Making sense of these events and formulating policies to respond to the core problems that perpetuate them is no easy challenge. Blood and Faith makes clear that bigoted, short-sighted, self-seeking grandiose gestures are not the solution. Just a few weeks after the Barcelona attack, Donald Trump announced the end of the Deferred Action for Childhood Arrivals (DACA), which protected close to 800,000 undocumented immigrants, once brought to the US as children, from deportation. The narrative surrounding the decision relied on the dehumanisation of Mexican immigrants, illegal or otherwise, a narrative that may have been familiar to a seventeenth-century Spaniard.

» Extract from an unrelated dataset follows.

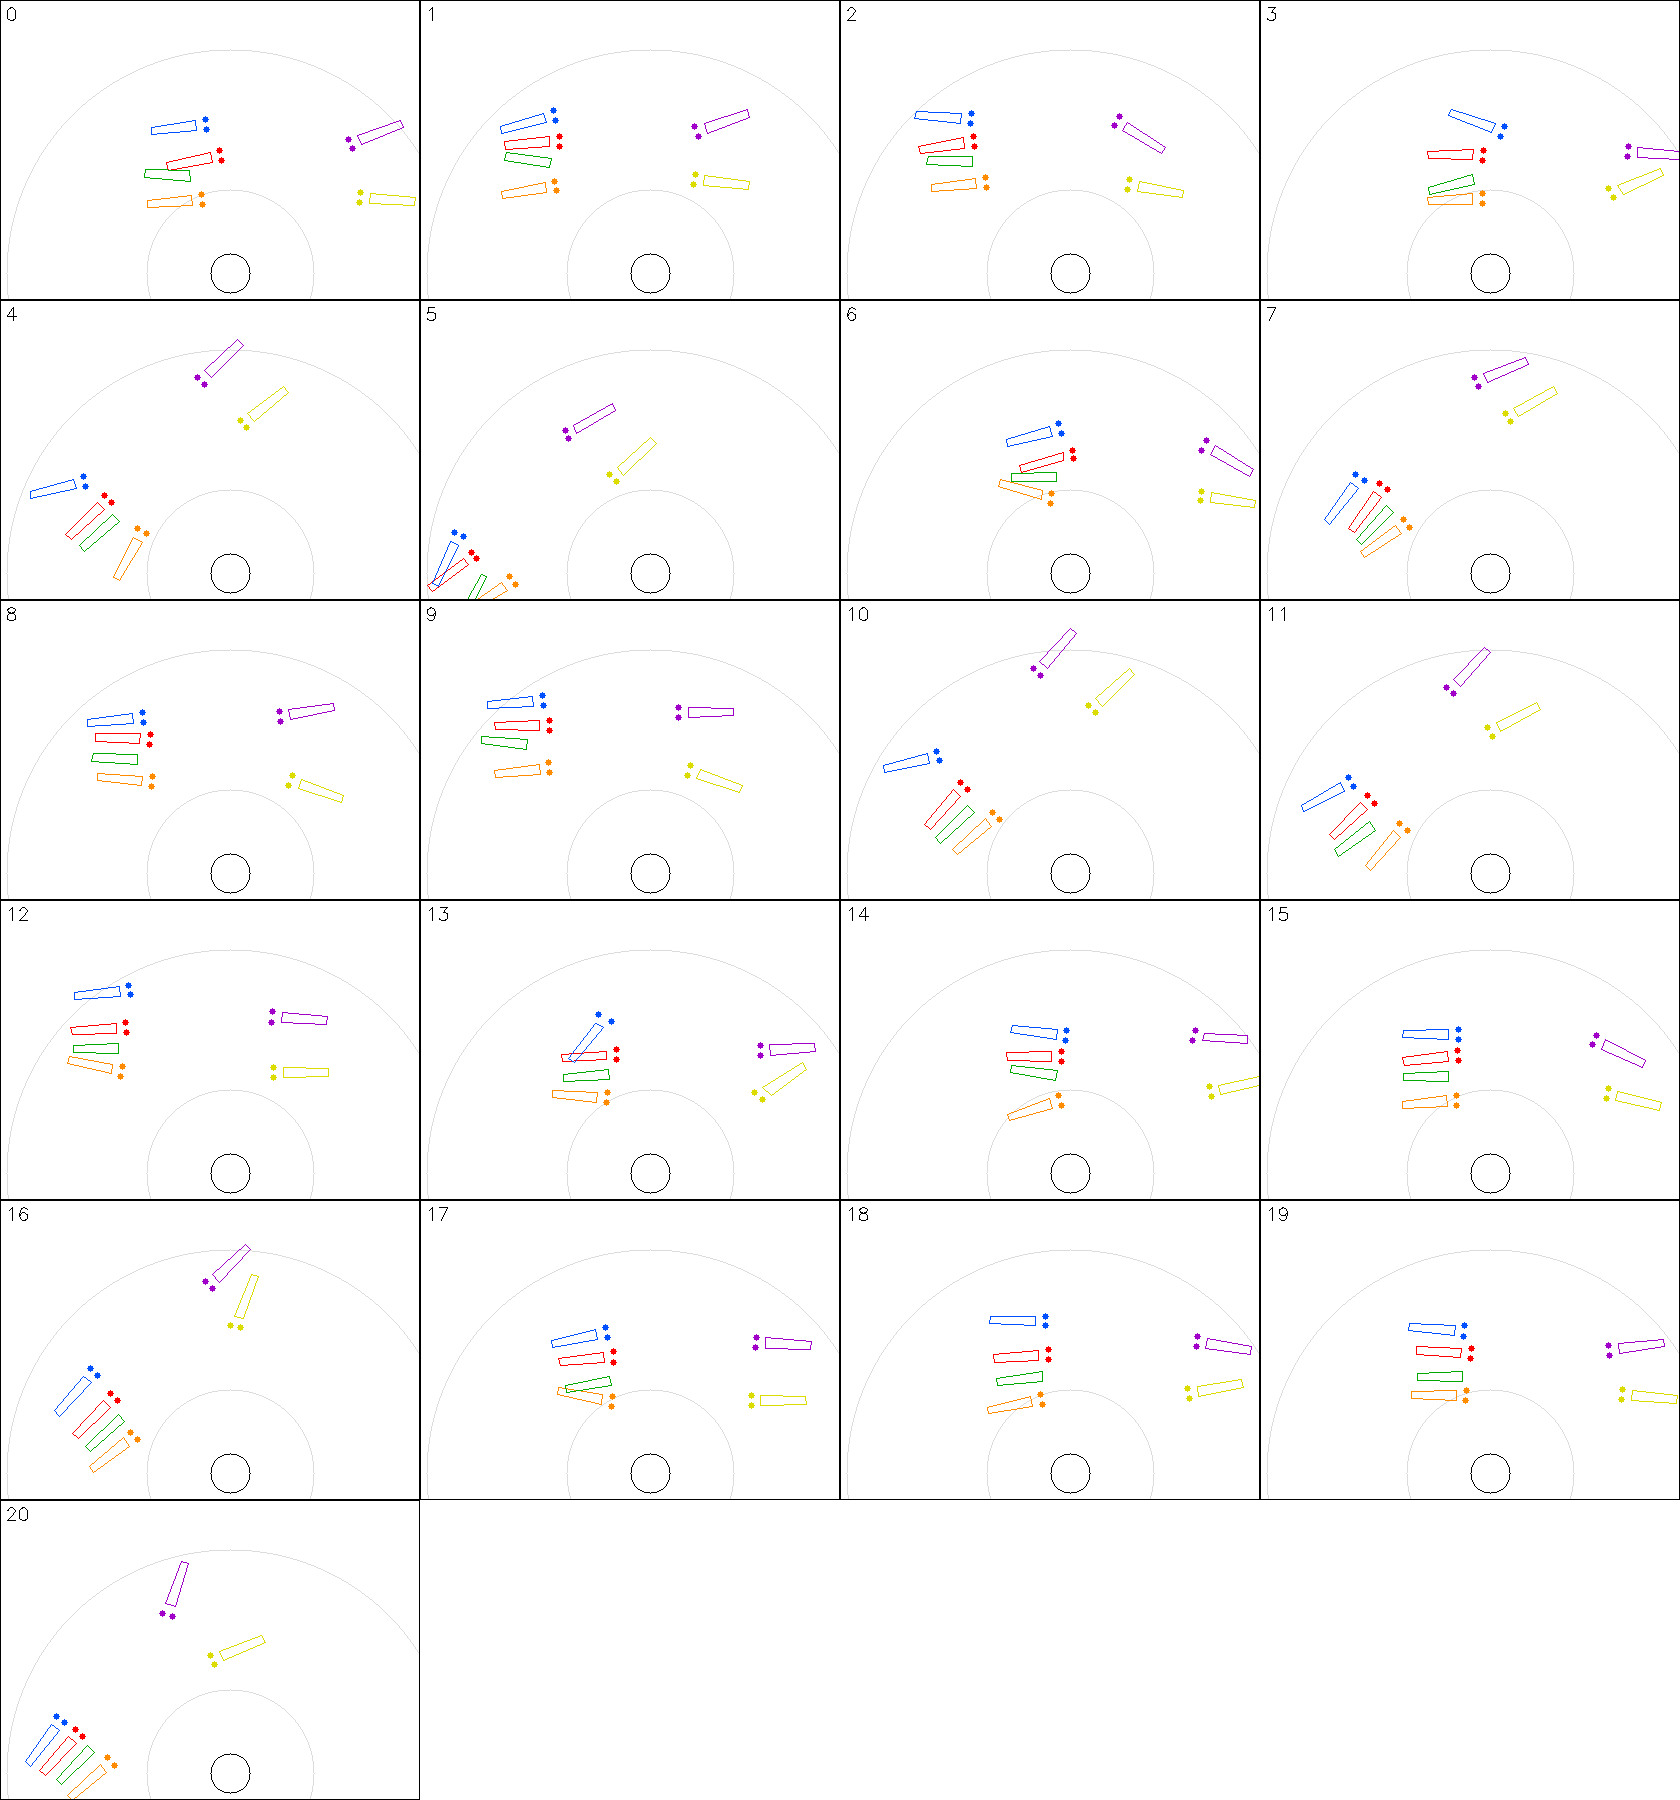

Can books like Carr’s spur the public conversation into a historically-minded approach to the future? It was the Spanish-born philosopher Jorge Santayana who stated the famous dictum about the perils of repeating history, and in doing so, displayed some of the prejudices that still haunt political discourse in our times: ‘progress, far from consisting in change, depends on retentiveness […] and when experience is not retained, as among savages, infancy is perpetual. Those who cannot remember the past are condemned to repeat it.’ We must remember to face our devils, imaginary or otherwise, through the better angels in our nature.